- Born: 1783 County Antrim
- Died: 6 April 1849 (aged 65–66)
- Occupation: Physician

= Thomas Hancock (physician) =

Irish physician

Thomas Hancock (1783 – 6 April 1849) was an Irish medical doctor.

==Biography==
Hancock was born in 1783 of Quaker parents in the south of County Antrim, was educated at Ackford, Yorkshire, was apprenticed to a surgeon at Waterford, and graduated M.D. at Edinburgh 26 June 1809. His thesis was 'De Morbis Epidemicis,' a subject in which he was interested throughout his life. He became a licentiate of the College of Physicians of London 26 June 1809, and began practice in London, living in Finsbury Square. He attained considerable practice, and was elected physician to the City and Finsbury dispensaries.

In 1810 he contributed some articles on lunatic asylums to the Belfast Monthly Magazine. In 1821 he published Researches into the Laws and Phenomena of Pestilence, including a medical sketch and review of the Plague of London in 1665 and Remarks on Quarantine. The book is an enlargement of an address delivered to the Medical Society of London in 1820, and contains much information on epidemics. In 1824 he published an Essay on Instinct and its Physical and Moral Relations, in which he criticises the flippant remarks of Lawrence the surgeon on the Creation, and states clearly the views on instinct which were general before the time of Darwin. His next book appeared in 1825, The Principles of Peace exemplified in the Conduct of the Society of Friends in Ireland during the Rebellion of the year 1798, and has the most lasting value of all his works. Of the many histories of that rebellion, this based entirely upon the statements of eye-witnesses gives the clearest view of the unsettled, varied, and ignorant notions of the great mass of the insurgents. It was reproduced as a tract by the London Peace Society. In 1832 he published The Laws and Progress of the Epidemic Cholera, having shortly before removed to Liverpool, where in 1835 his last work appeared, A Defence of the Doctrines of Immediate Revelation and Universal Saving Light, in reply to some remarks contained in a work entitled "A Beacon to the Society of Friends".

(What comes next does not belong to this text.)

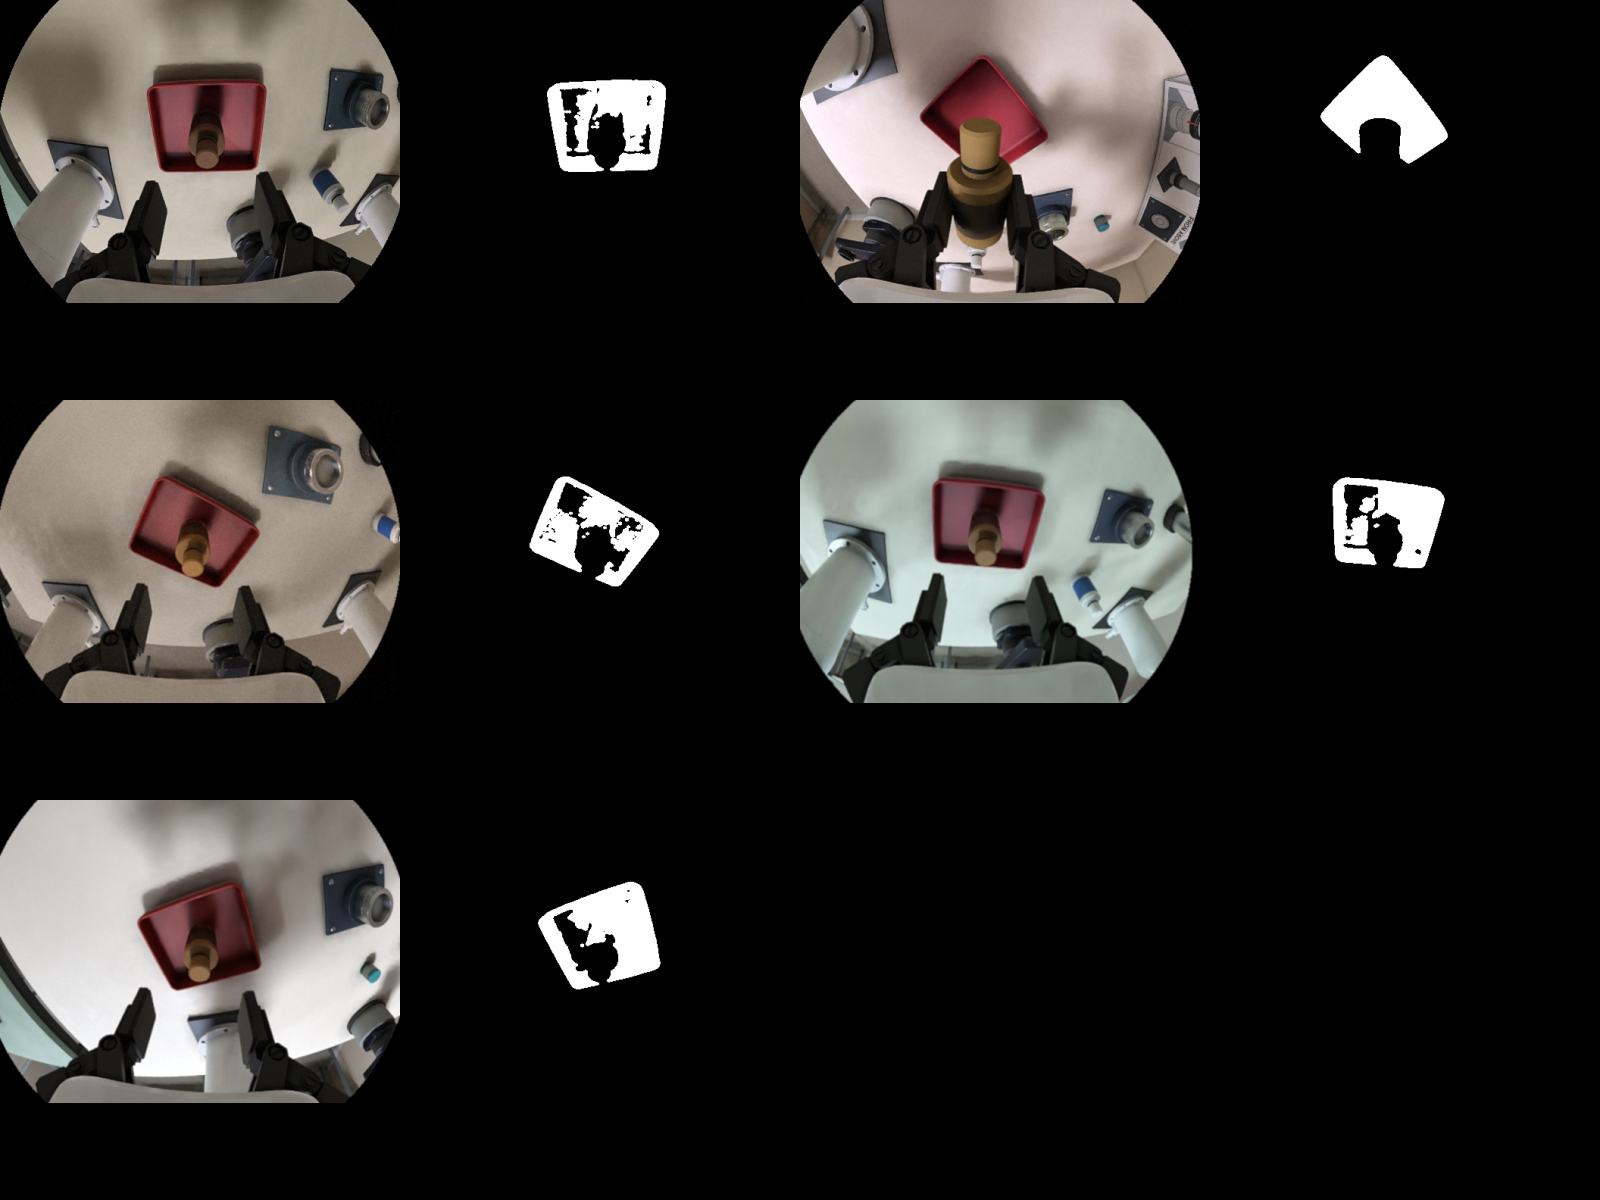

In 1838 he left Liverpool and settled in Lisburn, where he resided till his death, from heart disease, on 6 April 1849, aged 66. His works show him to have been a man of extensive reading and sound sense. He was an admirer of Locke, and prized very highly a beautiful little manuscript in Locke's handwriting which he possessed. He edited in 1828 Discourses, translated from Nicole's Essays by John Locke. Hancock published anonymously An elegy supposed to be written on a field of battle, 1818, and The Law of Mercy, a poetical essay on the punishment of death.